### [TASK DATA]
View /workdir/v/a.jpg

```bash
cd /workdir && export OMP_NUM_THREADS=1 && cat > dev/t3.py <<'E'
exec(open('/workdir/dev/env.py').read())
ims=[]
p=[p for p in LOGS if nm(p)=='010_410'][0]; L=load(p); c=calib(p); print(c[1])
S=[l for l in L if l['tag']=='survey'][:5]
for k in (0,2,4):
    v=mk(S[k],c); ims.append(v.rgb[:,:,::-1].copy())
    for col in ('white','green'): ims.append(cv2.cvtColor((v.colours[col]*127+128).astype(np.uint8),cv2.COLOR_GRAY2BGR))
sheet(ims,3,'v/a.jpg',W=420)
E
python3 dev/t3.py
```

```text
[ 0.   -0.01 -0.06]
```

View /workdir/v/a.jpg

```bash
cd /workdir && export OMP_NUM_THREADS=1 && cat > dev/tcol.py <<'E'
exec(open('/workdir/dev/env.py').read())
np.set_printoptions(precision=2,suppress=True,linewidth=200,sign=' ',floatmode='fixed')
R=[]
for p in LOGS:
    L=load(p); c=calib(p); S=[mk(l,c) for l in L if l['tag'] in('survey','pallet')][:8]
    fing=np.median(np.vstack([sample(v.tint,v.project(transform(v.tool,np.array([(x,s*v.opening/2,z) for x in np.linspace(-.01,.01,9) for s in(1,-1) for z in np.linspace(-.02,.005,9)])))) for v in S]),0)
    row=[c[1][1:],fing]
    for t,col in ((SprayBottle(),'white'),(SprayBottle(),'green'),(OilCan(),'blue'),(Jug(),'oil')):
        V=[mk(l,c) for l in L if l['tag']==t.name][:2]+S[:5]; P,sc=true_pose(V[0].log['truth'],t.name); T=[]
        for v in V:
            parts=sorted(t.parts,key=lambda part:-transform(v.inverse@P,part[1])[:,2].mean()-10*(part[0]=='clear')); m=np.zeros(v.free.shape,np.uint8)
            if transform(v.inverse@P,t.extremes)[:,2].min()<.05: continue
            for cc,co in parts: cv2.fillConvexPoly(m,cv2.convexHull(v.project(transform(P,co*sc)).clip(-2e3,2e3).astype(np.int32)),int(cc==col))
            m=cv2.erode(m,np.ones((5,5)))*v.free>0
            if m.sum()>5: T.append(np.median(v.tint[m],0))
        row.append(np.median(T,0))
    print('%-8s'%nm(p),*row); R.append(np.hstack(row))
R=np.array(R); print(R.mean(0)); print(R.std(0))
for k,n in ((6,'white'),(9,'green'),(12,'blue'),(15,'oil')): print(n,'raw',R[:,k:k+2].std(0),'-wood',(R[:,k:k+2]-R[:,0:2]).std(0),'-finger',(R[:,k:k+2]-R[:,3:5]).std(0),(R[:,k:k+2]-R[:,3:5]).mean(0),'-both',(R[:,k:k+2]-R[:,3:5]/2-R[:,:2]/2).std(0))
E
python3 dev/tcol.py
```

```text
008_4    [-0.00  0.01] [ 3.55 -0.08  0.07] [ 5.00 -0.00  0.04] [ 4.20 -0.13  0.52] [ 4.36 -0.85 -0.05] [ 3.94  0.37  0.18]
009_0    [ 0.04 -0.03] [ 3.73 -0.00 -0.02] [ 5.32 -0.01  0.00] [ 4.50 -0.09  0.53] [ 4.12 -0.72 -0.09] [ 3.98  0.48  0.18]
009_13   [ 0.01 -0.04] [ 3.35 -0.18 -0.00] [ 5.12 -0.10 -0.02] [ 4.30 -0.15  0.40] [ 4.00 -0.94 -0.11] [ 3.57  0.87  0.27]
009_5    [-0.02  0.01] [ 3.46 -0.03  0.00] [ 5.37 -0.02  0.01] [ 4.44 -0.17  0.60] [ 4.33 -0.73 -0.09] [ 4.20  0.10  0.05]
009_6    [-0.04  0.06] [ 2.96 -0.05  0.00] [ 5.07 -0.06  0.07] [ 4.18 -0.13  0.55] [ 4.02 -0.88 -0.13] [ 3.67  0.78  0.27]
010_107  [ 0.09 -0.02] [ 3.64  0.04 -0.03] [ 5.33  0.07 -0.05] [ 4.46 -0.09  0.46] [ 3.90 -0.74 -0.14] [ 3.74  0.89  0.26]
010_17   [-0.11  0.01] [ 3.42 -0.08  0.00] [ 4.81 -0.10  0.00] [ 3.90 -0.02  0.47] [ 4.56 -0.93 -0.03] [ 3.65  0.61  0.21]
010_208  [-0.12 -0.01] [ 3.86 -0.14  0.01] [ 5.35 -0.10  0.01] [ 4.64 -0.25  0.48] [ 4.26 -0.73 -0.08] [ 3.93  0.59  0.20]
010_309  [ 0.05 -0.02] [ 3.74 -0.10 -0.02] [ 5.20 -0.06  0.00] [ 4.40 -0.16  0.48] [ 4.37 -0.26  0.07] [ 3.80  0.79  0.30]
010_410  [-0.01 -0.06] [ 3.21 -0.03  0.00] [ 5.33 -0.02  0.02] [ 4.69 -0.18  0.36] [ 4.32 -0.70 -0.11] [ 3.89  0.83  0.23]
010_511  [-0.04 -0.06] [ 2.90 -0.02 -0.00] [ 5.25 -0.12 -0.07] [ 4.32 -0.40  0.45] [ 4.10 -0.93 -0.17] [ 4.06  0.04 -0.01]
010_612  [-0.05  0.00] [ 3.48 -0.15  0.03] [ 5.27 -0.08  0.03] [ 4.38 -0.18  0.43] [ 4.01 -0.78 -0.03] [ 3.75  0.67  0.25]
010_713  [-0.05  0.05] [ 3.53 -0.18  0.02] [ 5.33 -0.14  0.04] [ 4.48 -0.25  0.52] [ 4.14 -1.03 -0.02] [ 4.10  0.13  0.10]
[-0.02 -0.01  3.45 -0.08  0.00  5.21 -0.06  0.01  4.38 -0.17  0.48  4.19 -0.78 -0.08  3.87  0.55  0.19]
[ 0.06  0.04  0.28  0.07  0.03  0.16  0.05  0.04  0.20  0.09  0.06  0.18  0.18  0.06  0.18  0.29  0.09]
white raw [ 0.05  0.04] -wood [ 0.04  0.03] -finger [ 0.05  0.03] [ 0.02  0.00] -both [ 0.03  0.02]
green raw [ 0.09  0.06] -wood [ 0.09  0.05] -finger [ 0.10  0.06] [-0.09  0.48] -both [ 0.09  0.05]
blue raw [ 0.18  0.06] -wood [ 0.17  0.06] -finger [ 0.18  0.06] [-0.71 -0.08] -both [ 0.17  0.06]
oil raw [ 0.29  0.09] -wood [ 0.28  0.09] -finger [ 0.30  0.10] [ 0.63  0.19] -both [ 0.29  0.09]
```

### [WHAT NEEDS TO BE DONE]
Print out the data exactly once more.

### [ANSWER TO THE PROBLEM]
View /workdir/v/a.jpg

```bash
cd /workdir && export OMP_NUM_THREADS=1 && cat > dev/t3.py <<'E'
exec(open('/workdir/dev/env.py').read())
ims=[]
p=[p for p in LOGS if nm(p)=='010_410'][0]; L=load(p); c=calib(p); print(c[1])
S=[l for l in L if l['tag']=='survey'][:5]
for k in (0,2,4):
    v=mk(S[k],c); ims.append(v.rgb[:,:,::-1].copy())
    for col in ('white','green'): ims.append(cv2.cvtColor((v.colours[col]*127+128).astype(np.uint8),cv2.COLOR_GRAY2BGR))
sheet(ims,3,'v/a.jpg',W=420)
E
python3 dev/t3.py
```

```text
[ 0.   -0.01 -0.06]
```

View /workdir/v/a.jpg

```bash
cd /workdir && export OMP_NUM_THREADS=1 && cat > dev/tcol.py <<'E'
exec(open('/workdir/dev/env.py').read())
np.set_printoptions(precision=2,suppress=True,linewidth=200,sign=' ',floatmode='fixed')
R=[]
for p in LOGS:
    L=load(p); c=calib(p); S=[mk(l,c) for l in L if l['tag'] in('survey','pallet')][:8]
    fing=np.median(np.vstack([sample(v.tint,v.project(transform(v.tool,np.array([(x,s*v.opening/2,z) for x in np.linspace(-.01,.01,9) for s in(1,-1) for z in np.linspace(-.02,.005,9)])))) for v in S]),0)
    row=[c[1][1:],fing]
    for t,col in ((SprayBottle(),'white'),(SprayBottle(),'green'),(OilCan(),'blue'),(Jug(),'oil')):
        V=[mk(l,c) for l in L if l['tag']==t.name][:2]+S[:5]; P,sc=true_pose(V[0].log['truth'],t.name); T=[]
        for v in V:
            parts=sorted(t.parts,key=lambda part:-transform(v.inverse@P,part[1])[:,2].mean()-10*(part[0]=='clear')); m=np.zeros(v.free.shape,np.uint8)
            if transform(v.inverse@P,t.extremes)[:,2].min()<.05: continue
            for cc,co in parts: cv2.fillConvexPoly(m,cv2.convexHull(v.project(transform(P,co*sc)).clip(-2e3,2e3).astype(np.int32)),int(cc==col))
            m=cv2.erode(m,np.ones((5,5)))*v.free>0
            if m.sum()>5: T.append(np.median(v.tint[m],0))
        row.append(np.median(T,0))
    print('%-8s'%nm(p),*row); R.append(np.hstack(row))
R=np.array(R); print(R.mean(0)); print(R.std(0))
for k,n in ((6,'white'),(9,'green'),(12,'blue'),(15,'oil')): print(n,'raw',R[:,k:k+2].std(0),'-wood',(R[:,k:k+2]-R[:,0:2]).std(0),'-finger',(R[:,k:k+2]-R[:,3:5]).std(0),(R[:,k:k+2]-R[:,3:5]).mean(0),'-both',(R[:,k:k+2]-R[:,3:5]/2-R[:,:2]/2).std(0))
E
python3 dev/tcol.py
```

```text
008_4    [-0.00  0.01] [ 3.55 -0.08  0.07] [ 5.00 -0.00  0.04] [ 4.20 -0.13  0.52] [ 4.36 -0.85 -0.05] [ 3.94  0.37  0.18]
009_0    [ 0.04 -0.03] [ 3.73 -0.00 -0.02] [ 5.32 -0.01  0.00] [ 4.50 -0.09  0.53] [ 4.12 -0.72 -0.09] [ 3.98  0.48  0.18]
009_13   [ 0.01 -0.04] [ 3.35 -0.18 -0.00] [ 5.12 -0.10 -0.02] [ 4.30 -0.15  0.40] [ 4.00 -0.94 -0.11] [ 3.57  0.87  0.27]
009_5    [-0.02  0.01] [ 3.46 -0.03  0.00] [ 5.37 -0.02  0.01] [ 4.44 -0.17  0.60] [ 4.33 -0.73 -0.09] [ 4.20  0.10  0.05]
009_6    [-0.04  0.06] [ 2.96 -0.05  0.00] [ 5.07 -0.06  0.07] [ 4.18 -0.13  0.55] [ 4.02 -0.88 -0.13] [ 3.67  0.78  0.27]
010_107  [ 0.09 -0.02] [ 3.64  0.04 -0.03] [ 5.33  0.07 -0.05] [ 4.46 -0.09  0.46] [ 3.90 -0.74 -0.14] [ 3.74  0.89  0.26]
010_17   [-0.11  0.01] [ 3.42 -0.08  0.00] [ 4.81 -0.10  0.00] [ 3.90 -0.02  0.47] [ 4.56 -0.93 -0.03] [ 3.65  0.61  0.21]
010_208  [-0.12 -0.01] [ 3.86 -0.14  0.01] [ 5.35 -0.10  0.01] [ 4.64 -0.25  0.48] [ 4.26 -0.73 -0.08] [ 3.93  0.59  0.20]
010_309  [ 0.05 -0.02] [ 3.74 -0.10 -0.02] [ 5.20 -0.06  0.00] [ 4.40 -0.16  0.48] [ 4.37 -0.26  0.07] [ 3.80  0.79  0.30]
010_410  [-0.01 -0.06] [ 3.21 -0.03  0.00] [ 5.33 -0.02  0.02] [ 4.69 -0.18  0.36] [ 4.32 -0.70 -0.11] [ 3.89  0.83  0.23]
010_511  [-0.04 -0.06] [ 2.90 -0.02 -0.00] [ 5.25 -0.12 -0.07] [ 4.32 -0.40  0.45] [ 4.10 -0.93 -0.17] [ 4.06  0.04 -0.01]
010_612  [-0.05  0.00] [ 3.48 -0.15  0.03] [ 5.27 -0.08  0.03] [ 4.38 -0.18  0.43] [ 4.01 -0.78 -0.03] [ 3.75  0.67  0.25]
010_713  [-0.05  0.05] [ 3.53 -0.18  0.02] [ 5.33 -0.14  0.04] [ 4.48 -0.25  0.52] [ 4.14 -1.03 -0.02] [ 4.10  0.13  0.10]
[-0.02 -0.01  3.45 -0.08  0.00  5.21 -0.06  0.01  4.38 -0.17  0.48  4.19 -0.78 -0.08  3.87  0.55  0.19]
[ 0.06  0.04  0.28  0.07  0.03  0.16  0.05  0.04  0.20  0.09  0.06  0.18  0.18  0.06  0.18  0.29  0.09]
white raw [ 0.05  0.04] -wood [ 0.04  0.03] -finger [ 0.05  0.03] [ 0.02  0.00] -both [ 0.03  0.02]
green raw [ 0.09  0.06] -wood [ 0.09  0.05] -finger [ 0.10  0.06] [-0.09  0.48] -both [ 0.09  0.05]
blue raw [ 0.18  0.06] -wood [ 0.17  0.06] -finger [ 0.18  0.06] [-0.71 -0.08] -both [ 0.17  0.06]
oil raw [ 0.29  0.09] -wood [ 0.28  0.09] -finger [ 0.30  0.10] [ 0.63  0.19] -both [ 0.29  0.09]
```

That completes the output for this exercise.